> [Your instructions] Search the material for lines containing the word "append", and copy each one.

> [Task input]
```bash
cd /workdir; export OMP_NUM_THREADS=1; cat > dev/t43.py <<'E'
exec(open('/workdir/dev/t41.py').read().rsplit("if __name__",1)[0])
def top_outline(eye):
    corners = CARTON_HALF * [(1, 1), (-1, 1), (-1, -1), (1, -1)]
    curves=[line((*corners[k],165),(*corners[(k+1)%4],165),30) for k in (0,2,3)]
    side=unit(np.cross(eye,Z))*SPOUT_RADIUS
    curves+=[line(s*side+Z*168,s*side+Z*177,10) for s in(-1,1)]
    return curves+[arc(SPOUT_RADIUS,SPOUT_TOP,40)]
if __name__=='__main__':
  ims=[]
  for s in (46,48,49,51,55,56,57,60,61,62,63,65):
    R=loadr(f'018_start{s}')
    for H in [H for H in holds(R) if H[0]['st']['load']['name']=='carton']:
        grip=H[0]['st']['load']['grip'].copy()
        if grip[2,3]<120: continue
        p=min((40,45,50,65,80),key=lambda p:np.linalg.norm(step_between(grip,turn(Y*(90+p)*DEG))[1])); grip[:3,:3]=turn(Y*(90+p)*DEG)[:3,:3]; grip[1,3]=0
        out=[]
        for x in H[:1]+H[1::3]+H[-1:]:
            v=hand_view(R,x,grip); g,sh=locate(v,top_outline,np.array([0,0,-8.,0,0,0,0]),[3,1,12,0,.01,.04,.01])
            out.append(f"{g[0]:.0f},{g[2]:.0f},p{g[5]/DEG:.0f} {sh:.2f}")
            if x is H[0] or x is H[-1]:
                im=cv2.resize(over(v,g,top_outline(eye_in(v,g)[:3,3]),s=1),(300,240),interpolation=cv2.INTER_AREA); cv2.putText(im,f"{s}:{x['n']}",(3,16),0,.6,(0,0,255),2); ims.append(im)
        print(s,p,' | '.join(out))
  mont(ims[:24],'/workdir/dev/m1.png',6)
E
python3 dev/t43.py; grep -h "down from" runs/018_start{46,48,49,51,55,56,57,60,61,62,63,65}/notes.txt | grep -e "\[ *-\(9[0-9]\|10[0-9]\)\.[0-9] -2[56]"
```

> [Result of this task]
            out.append(f"{g[0]:.0f},{g[2]:.0f},p{g[5]/DEG:.0f} {sh:.2f}")
                im=cv2.resize(over(v,g,top_outline(eye_in(v,g)[:3,3]),s=1),(300,240),interpolation=cv2.INTER_AREA); cv2.putText(im,f"{s}:{x['n']}",(3,16),0,.6,(0,0,255),2); ims.append(im)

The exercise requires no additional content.